A decorator on a function or a wrapper around a client is enough to start recording traces, and from there the same data feeds experiments that score responses automatically instead of by hand — hallucination, answer relevance, context recall and the rest. More than thirty integrations cover the usual frameworks and providers, and the whole platform can run locally or on Kubernetes rather than only as a hosted service. Its difficulty is not capability but overlap: it competes directly with two platforms already in this catalogue, so the choice turns on integrations and hosting rather than on what is missing.

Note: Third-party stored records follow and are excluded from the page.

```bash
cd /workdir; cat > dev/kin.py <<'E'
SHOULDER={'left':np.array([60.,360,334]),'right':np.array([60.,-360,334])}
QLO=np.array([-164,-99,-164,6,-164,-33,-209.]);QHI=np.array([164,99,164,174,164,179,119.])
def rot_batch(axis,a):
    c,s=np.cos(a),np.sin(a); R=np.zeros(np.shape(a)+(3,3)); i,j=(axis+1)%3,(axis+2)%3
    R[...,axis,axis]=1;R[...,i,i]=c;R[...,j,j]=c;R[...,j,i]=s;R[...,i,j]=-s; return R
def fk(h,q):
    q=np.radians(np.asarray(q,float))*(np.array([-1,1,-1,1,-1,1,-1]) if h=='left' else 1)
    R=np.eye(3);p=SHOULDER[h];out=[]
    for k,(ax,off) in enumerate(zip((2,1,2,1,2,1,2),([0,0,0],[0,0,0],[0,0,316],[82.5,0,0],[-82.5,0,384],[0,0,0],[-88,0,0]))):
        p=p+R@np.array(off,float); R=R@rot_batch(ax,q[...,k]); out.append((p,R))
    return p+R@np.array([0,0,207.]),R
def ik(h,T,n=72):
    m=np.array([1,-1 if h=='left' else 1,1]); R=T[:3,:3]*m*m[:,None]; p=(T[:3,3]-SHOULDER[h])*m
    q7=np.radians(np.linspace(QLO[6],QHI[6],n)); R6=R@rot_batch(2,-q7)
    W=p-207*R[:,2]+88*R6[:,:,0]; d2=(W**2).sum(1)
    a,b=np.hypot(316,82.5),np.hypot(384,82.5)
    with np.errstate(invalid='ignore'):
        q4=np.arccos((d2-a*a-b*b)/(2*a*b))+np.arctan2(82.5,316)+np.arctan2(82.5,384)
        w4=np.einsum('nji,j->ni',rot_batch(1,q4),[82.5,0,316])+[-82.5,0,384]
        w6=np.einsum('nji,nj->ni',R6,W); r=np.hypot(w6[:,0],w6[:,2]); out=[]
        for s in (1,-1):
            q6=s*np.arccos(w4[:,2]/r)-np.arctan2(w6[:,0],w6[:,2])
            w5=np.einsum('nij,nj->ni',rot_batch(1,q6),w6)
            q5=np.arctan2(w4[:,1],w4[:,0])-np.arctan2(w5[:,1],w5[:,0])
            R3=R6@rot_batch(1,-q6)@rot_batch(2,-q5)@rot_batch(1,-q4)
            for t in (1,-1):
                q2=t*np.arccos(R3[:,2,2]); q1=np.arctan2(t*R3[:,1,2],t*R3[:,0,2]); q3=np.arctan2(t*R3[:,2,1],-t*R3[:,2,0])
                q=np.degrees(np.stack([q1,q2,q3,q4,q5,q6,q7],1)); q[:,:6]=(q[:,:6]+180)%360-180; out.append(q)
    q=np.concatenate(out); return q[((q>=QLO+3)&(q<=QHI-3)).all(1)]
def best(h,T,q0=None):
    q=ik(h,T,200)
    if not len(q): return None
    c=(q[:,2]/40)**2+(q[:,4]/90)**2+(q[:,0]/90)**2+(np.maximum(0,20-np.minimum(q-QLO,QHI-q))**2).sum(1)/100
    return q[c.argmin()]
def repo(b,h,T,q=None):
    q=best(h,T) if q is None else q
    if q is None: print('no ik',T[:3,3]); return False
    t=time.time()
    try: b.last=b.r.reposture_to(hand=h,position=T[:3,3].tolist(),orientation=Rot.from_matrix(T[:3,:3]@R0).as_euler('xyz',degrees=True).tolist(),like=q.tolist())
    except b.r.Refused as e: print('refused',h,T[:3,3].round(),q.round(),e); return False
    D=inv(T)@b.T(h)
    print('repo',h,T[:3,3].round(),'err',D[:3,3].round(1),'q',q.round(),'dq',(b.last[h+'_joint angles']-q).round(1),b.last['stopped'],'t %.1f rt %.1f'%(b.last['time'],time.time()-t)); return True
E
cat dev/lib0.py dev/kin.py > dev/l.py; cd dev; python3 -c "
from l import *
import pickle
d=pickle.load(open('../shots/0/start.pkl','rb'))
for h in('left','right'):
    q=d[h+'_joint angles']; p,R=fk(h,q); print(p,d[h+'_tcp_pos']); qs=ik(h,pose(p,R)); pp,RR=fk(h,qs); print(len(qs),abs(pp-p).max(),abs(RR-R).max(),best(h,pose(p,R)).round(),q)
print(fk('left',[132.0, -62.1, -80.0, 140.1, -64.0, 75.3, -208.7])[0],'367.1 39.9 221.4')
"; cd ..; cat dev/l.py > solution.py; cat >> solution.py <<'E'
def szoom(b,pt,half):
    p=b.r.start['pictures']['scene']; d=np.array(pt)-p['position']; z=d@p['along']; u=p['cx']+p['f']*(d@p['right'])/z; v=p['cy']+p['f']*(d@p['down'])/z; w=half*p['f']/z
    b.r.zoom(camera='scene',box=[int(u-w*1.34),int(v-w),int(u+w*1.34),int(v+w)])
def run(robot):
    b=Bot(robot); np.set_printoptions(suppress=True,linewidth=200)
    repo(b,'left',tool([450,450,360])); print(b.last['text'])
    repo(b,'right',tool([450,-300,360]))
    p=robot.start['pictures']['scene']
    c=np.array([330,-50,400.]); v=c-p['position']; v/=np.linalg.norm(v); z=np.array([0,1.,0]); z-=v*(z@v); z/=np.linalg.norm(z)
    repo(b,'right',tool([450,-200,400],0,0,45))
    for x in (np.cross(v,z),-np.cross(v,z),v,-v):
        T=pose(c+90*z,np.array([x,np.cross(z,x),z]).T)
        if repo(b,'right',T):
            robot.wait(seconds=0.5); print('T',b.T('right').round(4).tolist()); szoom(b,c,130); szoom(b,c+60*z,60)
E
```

What can you do with Opik?

  • Start recording with one decorator — Adding a tracking decorator to a function, or wrapping a provider client, captures the call tree without restructuring the application, in either the Python or the TypeScript SDK.
  • Stop reviewing every response by hand — Experiments run a dataset through the application and score the outputs automatically with metrics such as hallucination, answer relevance and context recall, turning review into a report rather than an afternoon.
  • Attach to the framework you already use — More than thirty integrations cover LangChain, LlamaIndex, CrewAI and providers including Anthropic, AWS Bedrock and Google Gemini, so instrumentation is usually configuration rather than code.
  • Run the whole thing yourself — The backend is open source too, with documented local and Kubernetes deployments — the traces and datasets do not have to leave your infrastructure to be useful.
  • Keep prompts and configuration versioned — Prompts and agent configuration are tracked alongside the traces they produced, which is what makes a regression traceable to the change that caused it.

Before you choose Opik

  • It overlaps almost completely with Langfuse and Phoenix, both already catalogued here; if one of those is already running, the case for a second platform is about integrations and hosting, not missing capability.
  • Self-hosting means operating the platform's backend services rather than importing a library, so a local trial is a container deployment and a production one is a cluster to look after.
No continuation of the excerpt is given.